Canada’s victorious 1994 Dunhill Cup Team featured three British Columbia natives, marking the first time a Canadian golf team had advanced past the round-robin qualifying to taste victory at the prestigious Alfred Dunhill Cup in St. Andrews, Scotland.
Richmond resident Dave Barr was the top-ranked Canadian at 53rd on the US tour. Ray Stewart, from Abbotsford, had lost his all-exempt status on the PGA Tour yet was ranked sixth on the Canadian Summer Tour Order of Merit. Victoria’s Rick Gibson boasted a handful of international championships, winning more than $2 million on the Japanese PGA Tour.
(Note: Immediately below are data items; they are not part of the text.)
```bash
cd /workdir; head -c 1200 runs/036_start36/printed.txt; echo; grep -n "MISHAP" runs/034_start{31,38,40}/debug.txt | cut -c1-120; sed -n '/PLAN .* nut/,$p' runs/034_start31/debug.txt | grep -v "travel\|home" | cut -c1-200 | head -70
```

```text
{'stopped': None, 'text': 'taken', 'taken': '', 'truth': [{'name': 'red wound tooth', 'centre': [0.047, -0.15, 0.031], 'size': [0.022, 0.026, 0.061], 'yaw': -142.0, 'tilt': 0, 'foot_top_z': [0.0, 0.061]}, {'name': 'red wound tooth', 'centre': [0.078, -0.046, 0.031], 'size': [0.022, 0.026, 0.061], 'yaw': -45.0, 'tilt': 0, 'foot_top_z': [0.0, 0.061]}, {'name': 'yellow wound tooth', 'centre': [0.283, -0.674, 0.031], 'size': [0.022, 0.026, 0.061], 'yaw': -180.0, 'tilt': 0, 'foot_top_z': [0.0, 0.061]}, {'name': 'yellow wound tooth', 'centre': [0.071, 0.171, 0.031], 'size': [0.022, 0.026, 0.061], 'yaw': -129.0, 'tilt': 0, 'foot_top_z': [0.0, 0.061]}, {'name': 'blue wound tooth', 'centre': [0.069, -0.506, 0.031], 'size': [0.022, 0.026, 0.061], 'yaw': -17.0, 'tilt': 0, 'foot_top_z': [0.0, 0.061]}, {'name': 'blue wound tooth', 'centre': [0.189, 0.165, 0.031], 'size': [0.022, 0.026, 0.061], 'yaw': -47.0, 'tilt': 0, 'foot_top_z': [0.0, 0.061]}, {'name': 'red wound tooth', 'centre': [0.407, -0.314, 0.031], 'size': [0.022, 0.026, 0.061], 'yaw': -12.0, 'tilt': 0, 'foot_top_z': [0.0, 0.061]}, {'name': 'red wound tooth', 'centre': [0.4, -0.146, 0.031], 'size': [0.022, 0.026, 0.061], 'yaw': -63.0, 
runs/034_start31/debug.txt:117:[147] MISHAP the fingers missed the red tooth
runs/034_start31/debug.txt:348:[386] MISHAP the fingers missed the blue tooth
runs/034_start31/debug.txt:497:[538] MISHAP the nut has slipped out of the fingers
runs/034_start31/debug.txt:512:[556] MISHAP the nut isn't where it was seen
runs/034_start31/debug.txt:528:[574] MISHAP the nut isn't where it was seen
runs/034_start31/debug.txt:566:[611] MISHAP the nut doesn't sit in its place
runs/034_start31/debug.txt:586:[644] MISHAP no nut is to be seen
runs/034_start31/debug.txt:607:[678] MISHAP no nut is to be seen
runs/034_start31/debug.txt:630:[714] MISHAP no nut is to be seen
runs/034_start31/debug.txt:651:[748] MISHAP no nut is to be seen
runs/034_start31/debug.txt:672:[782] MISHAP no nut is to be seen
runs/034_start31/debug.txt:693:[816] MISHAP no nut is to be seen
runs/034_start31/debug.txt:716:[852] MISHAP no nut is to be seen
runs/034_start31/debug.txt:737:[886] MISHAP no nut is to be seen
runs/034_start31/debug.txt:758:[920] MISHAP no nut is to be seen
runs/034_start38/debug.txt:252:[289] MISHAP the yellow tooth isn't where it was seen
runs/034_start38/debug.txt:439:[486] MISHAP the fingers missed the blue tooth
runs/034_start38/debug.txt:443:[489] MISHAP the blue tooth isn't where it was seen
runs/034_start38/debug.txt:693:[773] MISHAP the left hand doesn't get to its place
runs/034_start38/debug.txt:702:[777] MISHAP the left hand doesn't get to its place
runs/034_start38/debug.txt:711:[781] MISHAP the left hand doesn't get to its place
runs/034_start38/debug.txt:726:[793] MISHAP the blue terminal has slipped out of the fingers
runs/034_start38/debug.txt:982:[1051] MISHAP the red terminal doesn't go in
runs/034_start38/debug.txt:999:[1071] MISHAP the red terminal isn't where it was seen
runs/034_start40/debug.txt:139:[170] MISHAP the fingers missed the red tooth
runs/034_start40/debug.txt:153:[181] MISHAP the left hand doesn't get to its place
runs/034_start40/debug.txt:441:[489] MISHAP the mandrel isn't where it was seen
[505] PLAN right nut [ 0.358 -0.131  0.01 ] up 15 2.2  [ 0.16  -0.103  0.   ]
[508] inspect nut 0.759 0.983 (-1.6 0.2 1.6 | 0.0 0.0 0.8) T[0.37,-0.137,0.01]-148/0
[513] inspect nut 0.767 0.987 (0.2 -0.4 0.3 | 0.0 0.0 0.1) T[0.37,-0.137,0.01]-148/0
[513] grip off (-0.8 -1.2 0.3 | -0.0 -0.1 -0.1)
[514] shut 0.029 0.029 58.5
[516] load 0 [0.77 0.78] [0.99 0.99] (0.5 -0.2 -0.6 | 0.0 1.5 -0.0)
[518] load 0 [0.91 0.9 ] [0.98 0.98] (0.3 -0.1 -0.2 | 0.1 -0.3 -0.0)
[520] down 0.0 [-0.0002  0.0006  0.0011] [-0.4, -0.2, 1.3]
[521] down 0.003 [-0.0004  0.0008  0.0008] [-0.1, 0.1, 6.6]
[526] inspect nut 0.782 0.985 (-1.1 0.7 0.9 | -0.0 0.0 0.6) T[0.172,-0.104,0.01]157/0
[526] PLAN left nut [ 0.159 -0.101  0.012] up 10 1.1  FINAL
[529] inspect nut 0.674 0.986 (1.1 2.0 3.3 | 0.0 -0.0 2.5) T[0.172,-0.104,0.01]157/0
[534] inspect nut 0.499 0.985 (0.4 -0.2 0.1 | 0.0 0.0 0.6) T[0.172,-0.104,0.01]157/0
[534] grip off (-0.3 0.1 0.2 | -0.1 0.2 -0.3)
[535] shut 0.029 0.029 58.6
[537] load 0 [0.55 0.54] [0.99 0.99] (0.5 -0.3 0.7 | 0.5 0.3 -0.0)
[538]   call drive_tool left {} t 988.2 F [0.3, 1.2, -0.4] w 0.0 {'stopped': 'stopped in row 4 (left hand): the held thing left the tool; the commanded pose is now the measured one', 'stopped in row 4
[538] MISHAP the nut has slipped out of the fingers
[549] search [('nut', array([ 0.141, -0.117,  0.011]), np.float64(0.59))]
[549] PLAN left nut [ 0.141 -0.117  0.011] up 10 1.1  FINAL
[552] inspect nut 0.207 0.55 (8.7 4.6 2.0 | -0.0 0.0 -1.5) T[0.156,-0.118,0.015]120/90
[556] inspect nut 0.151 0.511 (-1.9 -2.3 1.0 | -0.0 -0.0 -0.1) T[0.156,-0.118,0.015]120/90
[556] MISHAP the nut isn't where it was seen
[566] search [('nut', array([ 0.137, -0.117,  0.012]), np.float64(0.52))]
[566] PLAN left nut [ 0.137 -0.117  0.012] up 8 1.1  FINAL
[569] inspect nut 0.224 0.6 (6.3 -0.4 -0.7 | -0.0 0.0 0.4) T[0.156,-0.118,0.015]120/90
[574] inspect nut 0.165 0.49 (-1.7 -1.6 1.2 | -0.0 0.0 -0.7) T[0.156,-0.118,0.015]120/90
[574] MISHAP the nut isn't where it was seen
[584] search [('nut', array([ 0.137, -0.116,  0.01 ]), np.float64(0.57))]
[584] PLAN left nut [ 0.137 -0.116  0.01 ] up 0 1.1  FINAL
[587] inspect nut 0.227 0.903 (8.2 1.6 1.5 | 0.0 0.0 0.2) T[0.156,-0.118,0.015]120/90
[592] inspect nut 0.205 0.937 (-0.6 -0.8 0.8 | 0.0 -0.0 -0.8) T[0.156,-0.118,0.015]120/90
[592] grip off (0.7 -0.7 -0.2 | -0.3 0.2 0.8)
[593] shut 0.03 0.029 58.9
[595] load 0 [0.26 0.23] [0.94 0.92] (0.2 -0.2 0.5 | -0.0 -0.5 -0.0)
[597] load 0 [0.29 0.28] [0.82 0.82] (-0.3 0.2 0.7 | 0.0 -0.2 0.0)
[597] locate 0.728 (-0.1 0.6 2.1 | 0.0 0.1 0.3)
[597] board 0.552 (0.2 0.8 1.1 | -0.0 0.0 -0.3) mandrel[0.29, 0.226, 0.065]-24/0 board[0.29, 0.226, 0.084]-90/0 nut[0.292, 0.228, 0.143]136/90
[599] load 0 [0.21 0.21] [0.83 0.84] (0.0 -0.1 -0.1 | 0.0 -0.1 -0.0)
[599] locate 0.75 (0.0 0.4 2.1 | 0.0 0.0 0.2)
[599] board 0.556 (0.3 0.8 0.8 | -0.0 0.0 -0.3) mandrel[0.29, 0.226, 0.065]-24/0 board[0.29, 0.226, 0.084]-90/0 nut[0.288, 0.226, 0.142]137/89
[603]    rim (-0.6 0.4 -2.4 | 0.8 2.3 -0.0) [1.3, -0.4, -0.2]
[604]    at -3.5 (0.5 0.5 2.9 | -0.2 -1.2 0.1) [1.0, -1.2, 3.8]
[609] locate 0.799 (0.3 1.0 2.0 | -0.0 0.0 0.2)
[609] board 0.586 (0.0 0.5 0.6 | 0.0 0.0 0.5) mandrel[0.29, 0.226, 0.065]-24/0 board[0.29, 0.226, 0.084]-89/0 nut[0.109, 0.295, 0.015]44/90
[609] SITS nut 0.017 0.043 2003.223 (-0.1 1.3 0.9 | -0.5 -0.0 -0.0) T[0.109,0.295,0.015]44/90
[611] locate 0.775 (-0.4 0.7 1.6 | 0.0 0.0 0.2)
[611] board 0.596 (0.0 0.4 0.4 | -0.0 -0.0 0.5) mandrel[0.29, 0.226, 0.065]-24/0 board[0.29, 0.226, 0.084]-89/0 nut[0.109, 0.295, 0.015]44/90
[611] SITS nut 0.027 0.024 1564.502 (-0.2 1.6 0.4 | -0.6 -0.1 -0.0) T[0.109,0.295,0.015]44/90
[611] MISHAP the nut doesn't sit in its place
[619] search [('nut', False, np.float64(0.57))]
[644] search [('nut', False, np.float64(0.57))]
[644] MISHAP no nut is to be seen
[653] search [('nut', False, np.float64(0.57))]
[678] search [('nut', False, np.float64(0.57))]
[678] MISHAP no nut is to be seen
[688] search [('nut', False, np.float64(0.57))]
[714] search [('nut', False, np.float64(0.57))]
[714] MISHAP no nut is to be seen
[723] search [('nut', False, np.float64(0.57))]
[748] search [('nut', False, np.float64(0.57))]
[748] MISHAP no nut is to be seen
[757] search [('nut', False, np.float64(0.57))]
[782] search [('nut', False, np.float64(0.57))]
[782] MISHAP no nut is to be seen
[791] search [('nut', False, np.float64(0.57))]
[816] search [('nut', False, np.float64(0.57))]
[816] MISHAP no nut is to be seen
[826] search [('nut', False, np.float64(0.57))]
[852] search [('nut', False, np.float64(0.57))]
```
Over four days in October 1994, the Canadians were confronted with players who ranked among the top-fifty in the world rankings for that year. Persevering through difficult weather conditions and howling winds, the Canadians were faced with the formidable American threesome for the championship: Fred Couples (ranked sixth), Tom Kite (ranked 22nd), and Curtis Strange (ranked 47th) who between them counted forty-seven US Tour victories. In the final, after Barr defeated Kite and Gibson lost to Strange, Stewart took the clinching match against Couples 71 to 72. He had birdied three of the first six holes while Couples made some early bogeys.
The threesome’s victory was a monumental feat against all odds and against formidable opponents. Their win was a stunning upset of major proportions by the unheralded Canadians, and a victory long remembered.
Team Members:
Dave Barr, Rick Gibson, Ray Stewart.